Dans un article publié le 15 mai 2026, Le Parisien titre : « L’administration Trump choisit un spécialiste des troubles de l’érection pour animer une conférence de presse sur le hantavirus ».

Le chapeau annonce d’emblée un haut responsable du ministère de la Santé américain connu pour ses « positions extrêmes et ses théories complotistes ». Le texte reprend point par point le récit d’un article de CNN paru le même jour, signé par un journaliste (Andrew Kaczynski et collaborateurs). L’article du Parisien, lui, n’est pas signé – seulement crédité « Par Le Parisien ».

Le Parisien décrit le docteur Brian Christine, à la tête du U.S. Public Health Service Commissioned Corps et Assistant Secretary for Health, comme urologue en Alabama spécialisé dans les implants pelviens facilitant l’érection, avec « très peu d’expérience et de connaissances en santé publique » en omettant de mentionner ce qui est écrit dans l’article CNN : amiral (quatre étoiles) !
En outre le Parisien insiste sur ses déclarations passées : pandémie de Covid liée à un complot de contrôle de la population, comparaison de l’administration Biden à l’Allemagne nazie, remise en cause de l’élection de 2020, opposition aux vaccins Covid présentés comme n’empêchant ni maladie ni transmission, et plaidoyer pour l’interdiction totale de l’avortement sans exception. Chaque élément apparaît dans le même ordre et avec les mêmes accents que chez CNN.
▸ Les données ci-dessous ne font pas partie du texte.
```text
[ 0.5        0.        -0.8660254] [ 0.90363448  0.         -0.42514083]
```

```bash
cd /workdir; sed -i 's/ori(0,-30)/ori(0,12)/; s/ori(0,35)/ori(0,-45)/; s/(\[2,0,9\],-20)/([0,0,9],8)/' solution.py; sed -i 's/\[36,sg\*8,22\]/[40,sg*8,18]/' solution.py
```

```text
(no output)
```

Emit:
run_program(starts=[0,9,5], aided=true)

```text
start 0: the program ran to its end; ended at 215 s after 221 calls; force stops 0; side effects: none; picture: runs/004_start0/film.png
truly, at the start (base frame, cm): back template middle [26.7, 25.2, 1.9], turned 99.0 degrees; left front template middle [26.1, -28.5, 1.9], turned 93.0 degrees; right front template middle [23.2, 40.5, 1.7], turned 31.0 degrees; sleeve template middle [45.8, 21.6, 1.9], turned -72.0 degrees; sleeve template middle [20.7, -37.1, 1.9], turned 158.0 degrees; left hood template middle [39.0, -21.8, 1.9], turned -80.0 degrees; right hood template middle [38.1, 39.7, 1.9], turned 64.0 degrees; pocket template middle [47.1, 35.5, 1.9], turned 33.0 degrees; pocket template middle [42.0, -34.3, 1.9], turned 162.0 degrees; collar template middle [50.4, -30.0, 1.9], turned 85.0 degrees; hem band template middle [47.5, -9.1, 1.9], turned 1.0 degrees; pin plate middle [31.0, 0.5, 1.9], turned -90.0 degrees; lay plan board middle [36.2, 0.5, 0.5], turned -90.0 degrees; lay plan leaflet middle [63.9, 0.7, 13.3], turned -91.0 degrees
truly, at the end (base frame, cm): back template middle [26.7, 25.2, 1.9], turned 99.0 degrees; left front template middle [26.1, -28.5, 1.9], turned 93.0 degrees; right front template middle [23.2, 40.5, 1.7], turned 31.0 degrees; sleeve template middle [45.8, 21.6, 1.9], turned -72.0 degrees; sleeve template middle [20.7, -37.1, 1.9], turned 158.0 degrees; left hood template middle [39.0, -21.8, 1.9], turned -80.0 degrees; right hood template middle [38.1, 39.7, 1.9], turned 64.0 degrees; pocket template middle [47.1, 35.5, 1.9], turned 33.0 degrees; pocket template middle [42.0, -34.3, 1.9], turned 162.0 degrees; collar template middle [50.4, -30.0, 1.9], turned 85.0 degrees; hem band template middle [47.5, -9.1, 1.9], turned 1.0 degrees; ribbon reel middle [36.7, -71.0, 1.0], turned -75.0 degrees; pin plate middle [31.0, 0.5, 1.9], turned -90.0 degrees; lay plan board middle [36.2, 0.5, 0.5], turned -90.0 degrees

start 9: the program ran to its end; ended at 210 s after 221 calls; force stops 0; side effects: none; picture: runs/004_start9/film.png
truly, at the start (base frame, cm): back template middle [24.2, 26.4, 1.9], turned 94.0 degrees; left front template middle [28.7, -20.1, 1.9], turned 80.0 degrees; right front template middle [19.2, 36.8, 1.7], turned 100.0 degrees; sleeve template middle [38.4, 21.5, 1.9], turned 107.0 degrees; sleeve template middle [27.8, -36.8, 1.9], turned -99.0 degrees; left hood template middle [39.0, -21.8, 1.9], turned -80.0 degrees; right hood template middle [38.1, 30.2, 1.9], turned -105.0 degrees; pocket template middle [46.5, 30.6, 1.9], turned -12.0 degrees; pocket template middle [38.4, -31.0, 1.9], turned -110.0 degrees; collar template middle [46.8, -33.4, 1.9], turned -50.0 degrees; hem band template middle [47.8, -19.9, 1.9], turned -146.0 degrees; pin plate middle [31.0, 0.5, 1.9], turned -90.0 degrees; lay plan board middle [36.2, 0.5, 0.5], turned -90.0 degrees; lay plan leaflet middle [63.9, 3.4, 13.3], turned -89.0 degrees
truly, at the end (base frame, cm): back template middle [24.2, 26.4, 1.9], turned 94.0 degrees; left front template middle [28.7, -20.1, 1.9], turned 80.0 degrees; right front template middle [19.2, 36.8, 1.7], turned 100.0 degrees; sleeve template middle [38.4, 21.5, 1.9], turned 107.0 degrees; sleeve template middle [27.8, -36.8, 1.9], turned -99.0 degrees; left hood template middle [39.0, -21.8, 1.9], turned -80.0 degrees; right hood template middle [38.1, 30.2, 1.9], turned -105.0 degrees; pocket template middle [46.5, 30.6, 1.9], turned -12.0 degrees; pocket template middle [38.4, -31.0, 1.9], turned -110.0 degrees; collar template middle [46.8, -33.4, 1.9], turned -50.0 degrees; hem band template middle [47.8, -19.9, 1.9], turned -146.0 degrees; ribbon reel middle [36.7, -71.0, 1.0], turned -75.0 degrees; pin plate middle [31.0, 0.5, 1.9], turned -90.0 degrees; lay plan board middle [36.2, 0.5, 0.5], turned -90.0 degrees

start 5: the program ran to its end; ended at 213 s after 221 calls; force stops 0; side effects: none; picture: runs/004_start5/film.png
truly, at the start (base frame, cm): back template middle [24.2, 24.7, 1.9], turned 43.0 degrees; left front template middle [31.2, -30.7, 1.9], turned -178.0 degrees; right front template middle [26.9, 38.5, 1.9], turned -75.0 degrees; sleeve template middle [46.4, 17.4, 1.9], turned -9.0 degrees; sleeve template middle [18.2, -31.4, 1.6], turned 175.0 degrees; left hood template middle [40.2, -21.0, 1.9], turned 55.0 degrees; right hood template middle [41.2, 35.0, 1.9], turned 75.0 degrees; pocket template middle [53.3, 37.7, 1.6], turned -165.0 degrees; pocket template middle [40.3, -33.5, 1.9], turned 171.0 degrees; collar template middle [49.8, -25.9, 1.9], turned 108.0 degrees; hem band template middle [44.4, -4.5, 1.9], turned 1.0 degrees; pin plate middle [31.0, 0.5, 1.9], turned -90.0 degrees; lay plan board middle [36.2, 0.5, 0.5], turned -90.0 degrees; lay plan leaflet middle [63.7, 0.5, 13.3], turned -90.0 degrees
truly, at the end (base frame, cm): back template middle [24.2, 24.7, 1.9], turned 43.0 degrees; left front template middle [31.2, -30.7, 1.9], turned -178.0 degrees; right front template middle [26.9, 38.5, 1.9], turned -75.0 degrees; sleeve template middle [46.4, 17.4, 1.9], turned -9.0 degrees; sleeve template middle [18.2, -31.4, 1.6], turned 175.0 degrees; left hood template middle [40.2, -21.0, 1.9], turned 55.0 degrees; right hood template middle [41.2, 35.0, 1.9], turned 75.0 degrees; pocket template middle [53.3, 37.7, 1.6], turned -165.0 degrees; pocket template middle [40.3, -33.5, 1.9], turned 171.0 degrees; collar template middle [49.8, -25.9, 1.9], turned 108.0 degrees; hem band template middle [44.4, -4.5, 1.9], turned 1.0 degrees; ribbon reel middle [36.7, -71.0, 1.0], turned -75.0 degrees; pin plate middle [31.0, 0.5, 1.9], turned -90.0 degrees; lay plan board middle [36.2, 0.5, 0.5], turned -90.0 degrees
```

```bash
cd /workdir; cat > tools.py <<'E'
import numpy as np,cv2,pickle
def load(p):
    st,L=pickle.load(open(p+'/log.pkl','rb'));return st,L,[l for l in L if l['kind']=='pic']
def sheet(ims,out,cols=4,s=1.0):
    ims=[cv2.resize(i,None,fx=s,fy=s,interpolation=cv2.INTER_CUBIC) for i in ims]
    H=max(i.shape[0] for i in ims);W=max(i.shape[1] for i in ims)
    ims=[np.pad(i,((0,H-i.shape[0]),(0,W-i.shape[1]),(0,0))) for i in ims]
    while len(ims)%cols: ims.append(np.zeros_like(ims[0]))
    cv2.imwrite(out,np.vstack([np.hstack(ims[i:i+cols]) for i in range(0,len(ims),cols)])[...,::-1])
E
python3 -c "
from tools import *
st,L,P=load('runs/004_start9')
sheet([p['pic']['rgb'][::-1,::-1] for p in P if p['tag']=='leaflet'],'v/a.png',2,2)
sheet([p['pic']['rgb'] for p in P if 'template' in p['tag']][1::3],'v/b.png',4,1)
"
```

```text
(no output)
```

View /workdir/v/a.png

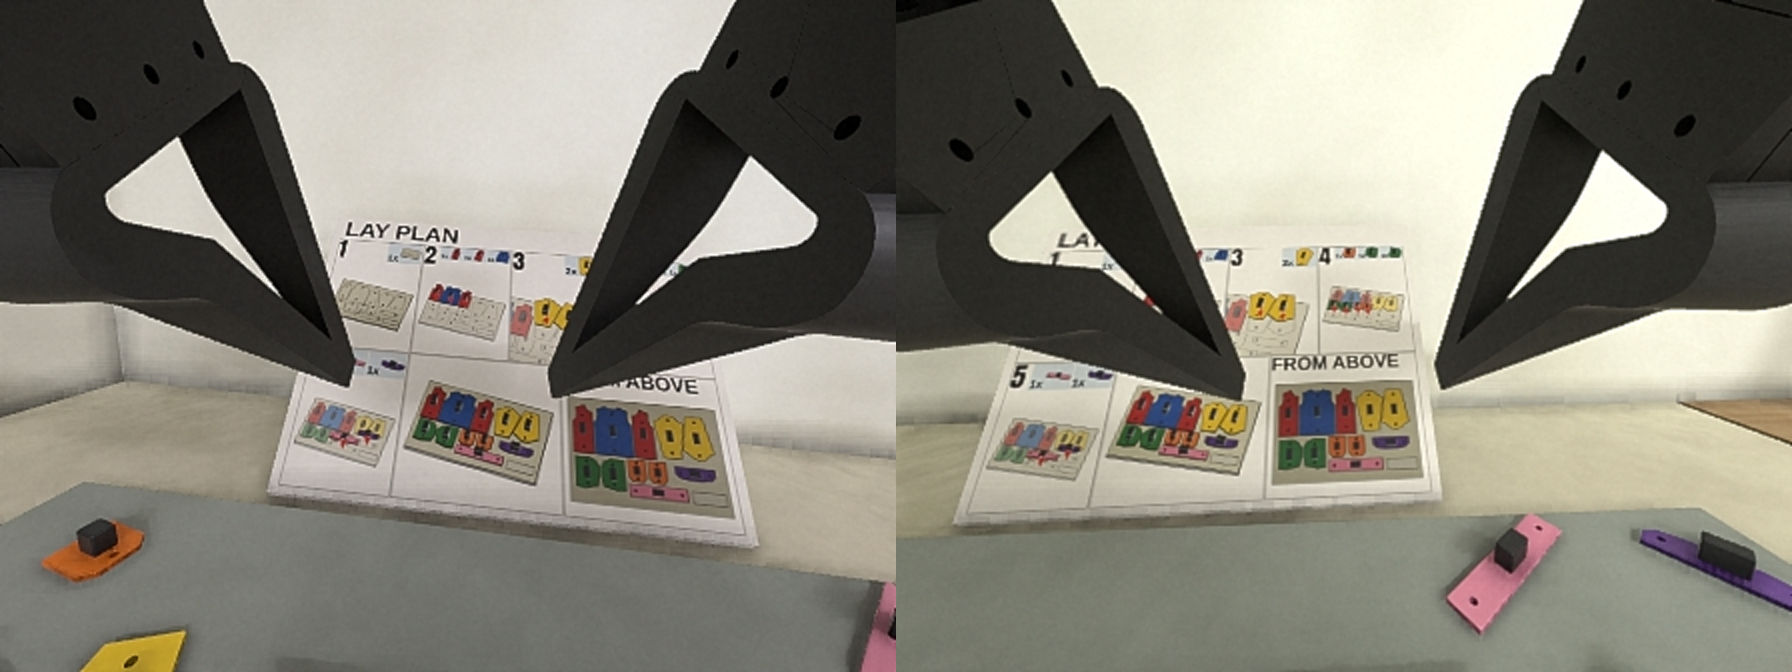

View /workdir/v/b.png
Le quotidien français cite explicitement CNN comme source pour le parcours professionnel et les propos controversés. Il intègre des liens internes vers d’autres contenus maison sur les complotistes ou Trump et Kennedy, renforçant l’effet d’ensemble. Aucune investigation supplémentaire n’apparaît : ni vérification indépendante des faits médicaux, ni analyse du rôle exact de l’amiral Christine en tant qu’Assistant Secretary for Health, ni contexte sur la faible transmissibilité interhumaine du hantavirus.

Le piège du framing
Le choix du titre et de l’angle repose sur un procédé classique : isoler une spécialité médicale privée (urologie reconstructrice et implants péniens) pour discréditer un responsable nommé à un poste administratif et politique.

Ce framing transforme un médecin qualifié, formé à Emory et à l’Université d’Alabama à Birmingham, et confirmé par le Sénat américain comme amiral, en figure ridicule ou incompétente par association. CNN avait ouvert la voie avec « Penile implant specialist with history of far-right comments ». Le Parisien reprend la formule presque à l’identique, en français, pour maximiser l’impact émotionnel.

Les biais de sélection sautent aux yeux. Les articles mettent en avant les déclarations les plus tranchées de Christine tout en minimisant son parcours chirurgical reconnu, ses formations internationales et son rôle actuel à la tête d’un corps uniformisé de plus de 5 000 officiers de santé publique.

Approche pragmatique versus « pornographie de la peur »
Lors de la conférence de presse, l’amiral Christine a insisté sur un risque « très, très faible » pour le grand public, rappelant que le hantavirus se transmet principalement par contact avec des rongeurs et très rarement d’homme à homme (sauf cas rares comme le variant Andes).

Cette communication mesurée contraste fortement avec l’approche observée en France, où certains médias et responsables ont souvent été accusés de pratiquer une « pornographie de la peur » – expression utilisée par des voix critiques comme le Pr Martin Zizi, et Pr Christian Perronne infectiologue (l’interview du Pr Perronne a fait plus de 2.5 millions de vues).
Ce dernier, dans des interventions récentes, dénonce une dramatisation excessive qui rappelle les premiers temps du Covid, avec réunions de crise et images alarmistes, alors que les données objectives (transmission limitée, virus connu depuis des décennies) plaident pour une désescalade et une information proportionnée.

En relayant prioritairement le framing sensationnaliste américain via CNN, Le Parisien contribue au narratif dominant en France : celui qui privilégie la mise en garde dramatisée plutôt que la gestion pragmatique et transparente. Cette couverture aide à maintenir un climat de méfiance et de peur potentielle autour d’une maladie dont le risque pandémique reste faible selon les autorités sanitaires elles-mêmes, renforçant ainsi l’idée qu’une réponse calme et factuelle (comme celle promue par l’actuel HHS) serait suspecte par nature. Le framing initial dicte le reste du récit.